Dazu ein kurzer Blick auf die Funktionsweise. Bisher werden die Wandler direkt mit Kupferkabeln an die Schutzgeräte angeschlossen. Im Schutzgerät ist eine Analog-Eingangskarte eingebaut, die aus Eingangskreis, A/D-Wandler und Busanschluss an die CPU besteht. Alle diese Anschlüsse müssen also an die Geräte der jeweiligen Hersteller angeschlossen werden.  

Das hat folgende Nachteile: Die Schutzgeräte werden wegen der EMV-Problematik in Kiosken (kleine Häuschen bei Freiluftanlagen) installiert. Die Verbindung (ca. 500 m) zwischen Wandler und Schutzgerät erfolgt über geschirmte Leitungen.
Die Messsignale zwischen Wandler und Schutzgeräte laufen über Kupferkabel, die diese Entfernung überbrücken müssen. Weil für drei Phasen drei Wandler und damit sechs Kupferkabel für die Übertragung der Signale erforderlich sind, ist das eine aufwändige und teure Angelegenheit.

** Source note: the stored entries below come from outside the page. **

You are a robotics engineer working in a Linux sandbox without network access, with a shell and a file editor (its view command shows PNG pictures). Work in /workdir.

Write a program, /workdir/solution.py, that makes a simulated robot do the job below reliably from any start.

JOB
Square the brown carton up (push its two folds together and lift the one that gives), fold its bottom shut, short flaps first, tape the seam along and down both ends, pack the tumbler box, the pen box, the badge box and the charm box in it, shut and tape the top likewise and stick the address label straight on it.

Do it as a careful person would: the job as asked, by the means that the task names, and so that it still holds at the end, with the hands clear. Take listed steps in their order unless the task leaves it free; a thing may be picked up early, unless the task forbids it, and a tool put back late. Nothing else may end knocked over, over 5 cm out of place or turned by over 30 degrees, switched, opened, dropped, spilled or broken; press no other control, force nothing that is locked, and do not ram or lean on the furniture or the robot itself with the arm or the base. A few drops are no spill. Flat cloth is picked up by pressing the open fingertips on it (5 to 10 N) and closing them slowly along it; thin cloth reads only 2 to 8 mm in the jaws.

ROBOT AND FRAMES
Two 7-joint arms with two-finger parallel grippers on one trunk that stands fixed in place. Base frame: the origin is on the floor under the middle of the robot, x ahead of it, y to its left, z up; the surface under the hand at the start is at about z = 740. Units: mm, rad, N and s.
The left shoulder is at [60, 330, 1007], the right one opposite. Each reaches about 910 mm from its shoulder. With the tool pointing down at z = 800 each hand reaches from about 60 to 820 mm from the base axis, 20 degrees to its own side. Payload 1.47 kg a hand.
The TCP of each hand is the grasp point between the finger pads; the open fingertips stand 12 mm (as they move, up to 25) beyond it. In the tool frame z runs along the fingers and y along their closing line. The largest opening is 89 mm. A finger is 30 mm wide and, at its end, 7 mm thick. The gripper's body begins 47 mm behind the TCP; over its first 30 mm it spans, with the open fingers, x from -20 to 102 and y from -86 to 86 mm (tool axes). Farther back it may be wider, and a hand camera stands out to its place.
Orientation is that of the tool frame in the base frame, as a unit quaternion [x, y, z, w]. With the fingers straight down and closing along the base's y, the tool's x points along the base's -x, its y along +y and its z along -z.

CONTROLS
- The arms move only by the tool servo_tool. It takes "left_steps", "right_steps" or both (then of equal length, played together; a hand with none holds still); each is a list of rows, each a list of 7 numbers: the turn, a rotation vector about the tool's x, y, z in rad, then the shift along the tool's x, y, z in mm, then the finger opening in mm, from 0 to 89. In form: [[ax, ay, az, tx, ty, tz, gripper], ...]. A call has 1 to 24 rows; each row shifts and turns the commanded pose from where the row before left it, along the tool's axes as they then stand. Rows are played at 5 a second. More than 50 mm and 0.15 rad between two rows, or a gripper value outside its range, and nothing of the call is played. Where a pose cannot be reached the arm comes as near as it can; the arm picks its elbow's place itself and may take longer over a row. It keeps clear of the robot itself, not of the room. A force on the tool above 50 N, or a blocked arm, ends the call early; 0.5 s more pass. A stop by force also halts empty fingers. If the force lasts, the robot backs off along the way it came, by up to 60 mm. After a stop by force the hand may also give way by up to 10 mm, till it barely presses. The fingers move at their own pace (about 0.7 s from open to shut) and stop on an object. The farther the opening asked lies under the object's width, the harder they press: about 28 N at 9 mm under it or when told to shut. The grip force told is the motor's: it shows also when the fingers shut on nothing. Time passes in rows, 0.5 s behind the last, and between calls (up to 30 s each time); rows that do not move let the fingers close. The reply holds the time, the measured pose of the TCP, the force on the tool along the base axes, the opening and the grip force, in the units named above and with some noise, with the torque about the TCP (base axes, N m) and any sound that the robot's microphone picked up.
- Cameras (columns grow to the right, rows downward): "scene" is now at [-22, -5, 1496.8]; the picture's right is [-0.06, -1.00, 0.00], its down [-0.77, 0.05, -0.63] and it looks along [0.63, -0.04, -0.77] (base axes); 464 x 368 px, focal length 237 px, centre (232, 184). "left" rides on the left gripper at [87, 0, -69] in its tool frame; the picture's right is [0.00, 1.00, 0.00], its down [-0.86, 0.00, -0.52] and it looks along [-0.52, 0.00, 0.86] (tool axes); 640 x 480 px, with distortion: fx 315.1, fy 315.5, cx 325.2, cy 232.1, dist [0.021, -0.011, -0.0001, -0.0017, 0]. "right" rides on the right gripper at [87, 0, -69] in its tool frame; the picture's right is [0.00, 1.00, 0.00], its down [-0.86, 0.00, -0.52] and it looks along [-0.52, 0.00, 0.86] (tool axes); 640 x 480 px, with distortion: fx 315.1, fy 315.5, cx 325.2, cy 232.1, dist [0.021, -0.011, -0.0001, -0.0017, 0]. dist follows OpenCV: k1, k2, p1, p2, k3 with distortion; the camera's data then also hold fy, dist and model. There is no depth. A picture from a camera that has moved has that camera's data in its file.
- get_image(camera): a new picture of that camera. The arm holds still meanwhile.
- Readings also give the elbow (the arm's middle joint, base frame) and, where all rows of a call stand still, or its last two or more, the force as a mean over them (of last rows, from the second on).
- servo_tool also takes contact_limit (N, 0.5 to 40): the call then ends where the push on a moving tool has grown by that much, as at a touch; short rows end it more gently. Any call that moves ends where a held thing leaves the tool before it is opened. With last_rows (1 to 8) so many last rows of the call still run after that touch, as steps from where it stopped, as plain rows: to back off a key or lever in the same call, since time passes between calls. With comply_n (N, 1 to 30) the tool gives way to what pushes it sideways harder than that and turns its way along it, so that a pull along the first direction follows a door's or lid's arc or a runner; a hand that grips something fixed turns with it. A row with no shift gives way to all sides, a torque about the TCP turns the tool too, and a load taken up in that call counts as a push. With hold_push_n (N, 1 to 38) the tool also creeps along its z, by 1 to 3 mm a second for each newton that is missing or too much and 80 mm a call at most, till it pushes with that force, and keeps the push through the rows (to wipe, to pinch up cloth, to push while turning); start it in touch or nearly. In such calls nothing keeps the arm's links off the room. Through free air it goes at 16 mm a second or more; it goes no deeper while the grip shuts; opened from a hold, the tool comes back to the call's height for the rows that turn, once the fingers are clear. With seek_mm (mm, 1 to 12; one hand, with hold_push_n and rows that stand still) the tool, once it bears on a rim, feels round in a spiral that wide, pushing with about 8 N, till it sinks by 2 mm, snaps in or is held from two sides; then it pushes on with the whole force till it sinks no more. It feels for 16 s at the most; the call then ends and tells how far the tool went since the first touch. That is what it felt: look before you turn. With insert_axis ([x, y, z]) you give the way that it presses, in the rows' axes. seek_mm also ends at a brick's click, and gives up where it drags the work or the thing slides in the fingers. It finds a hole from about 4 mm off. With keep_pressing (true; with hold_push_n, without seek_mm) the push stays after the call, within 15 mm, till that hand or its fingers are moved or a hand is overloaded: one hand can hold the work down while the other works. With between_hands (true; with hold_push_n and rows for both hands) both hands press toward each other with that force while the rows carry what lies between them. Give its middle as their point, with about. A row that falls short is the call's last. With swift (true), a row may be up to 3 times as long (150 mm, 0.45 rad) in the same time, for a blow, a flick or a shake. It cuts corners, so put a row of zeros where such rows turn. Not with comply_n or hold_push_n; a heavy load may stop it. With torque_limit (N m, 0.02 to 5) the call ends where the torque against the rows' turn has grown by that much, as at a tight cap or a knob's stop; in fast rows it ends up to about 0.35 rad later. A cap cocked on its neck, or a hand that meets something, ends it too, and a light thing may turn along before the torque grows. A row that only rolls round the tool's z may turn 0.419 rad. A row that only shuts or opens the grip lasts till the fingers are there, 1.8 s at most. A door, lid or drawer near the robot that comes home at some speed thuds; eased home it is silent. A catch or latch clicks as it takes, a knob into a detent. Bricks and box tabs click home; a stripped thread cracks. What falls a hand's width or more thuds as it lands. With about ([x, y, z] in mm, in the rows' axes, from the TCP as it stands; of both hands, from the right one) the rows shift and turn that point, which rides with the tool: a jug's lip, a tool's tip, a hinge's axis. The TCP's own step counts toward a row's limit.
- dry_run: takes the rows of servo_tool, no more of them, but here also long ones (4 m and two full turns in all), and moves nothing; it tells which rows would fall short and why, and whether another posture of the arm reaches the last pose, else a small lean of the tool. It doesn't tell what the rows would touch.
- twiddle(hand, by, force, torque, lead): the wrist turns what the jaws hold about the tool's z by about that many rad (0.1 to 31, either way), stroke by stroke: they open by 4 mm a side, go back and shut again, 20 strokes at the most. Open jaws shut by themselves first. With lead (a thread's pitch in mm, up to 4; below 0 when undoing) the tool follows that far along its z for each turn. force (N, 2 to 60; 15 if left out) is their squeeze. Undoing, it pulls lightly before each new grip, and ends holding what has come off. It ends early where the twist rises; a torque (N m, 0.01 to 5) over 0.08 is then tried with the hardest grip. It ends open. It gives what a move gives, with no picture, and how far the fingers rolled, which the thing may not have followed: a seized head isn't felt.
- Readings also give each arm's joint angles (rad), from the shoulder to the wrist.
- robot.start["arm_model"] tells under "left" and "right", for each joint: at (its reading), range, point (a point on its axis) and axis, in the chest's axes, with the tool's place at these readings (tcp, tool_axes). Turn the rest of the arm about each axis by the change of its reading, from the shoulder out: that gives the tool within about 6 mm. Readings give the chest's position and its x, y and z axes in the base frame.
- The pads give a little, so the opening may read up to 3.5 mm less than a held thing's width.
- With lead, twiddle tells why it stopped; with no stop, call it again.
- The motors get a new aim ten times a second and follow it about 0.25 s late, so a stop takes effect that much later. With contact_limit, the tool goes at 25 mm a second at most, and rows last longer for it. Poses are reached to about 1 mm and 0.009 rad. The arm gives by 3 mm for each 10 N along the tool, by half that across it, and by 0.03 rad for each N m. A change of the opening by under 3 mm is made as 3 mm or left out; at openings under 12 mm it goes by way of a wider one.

Die Idee, die die Ingenieure mit Prozessbus umgesetzt haben, besteht nun darin, den Eingangskreis und den A/D-Wandler der Analogeingangskarte vom Schutzgerät zu trennen und in einer abgesetzten Einheit, Merging Unit genannt, unterzubringen. Im Schutzgerät verbleibt nur noch der Prozesseingang, eine standardisierte Busschnittstelle (IEC 61850-9-2), die bisher spezifisch ausgelegte Analogkarte entfällt dort. Weil die Geräte über Lichtwellenleiter auf Ethernet-Basis kommunizieren, spielt die Entfernung zum Schutzgerät keine große Rolle mehr, sie kann 2 km und mehr betragen.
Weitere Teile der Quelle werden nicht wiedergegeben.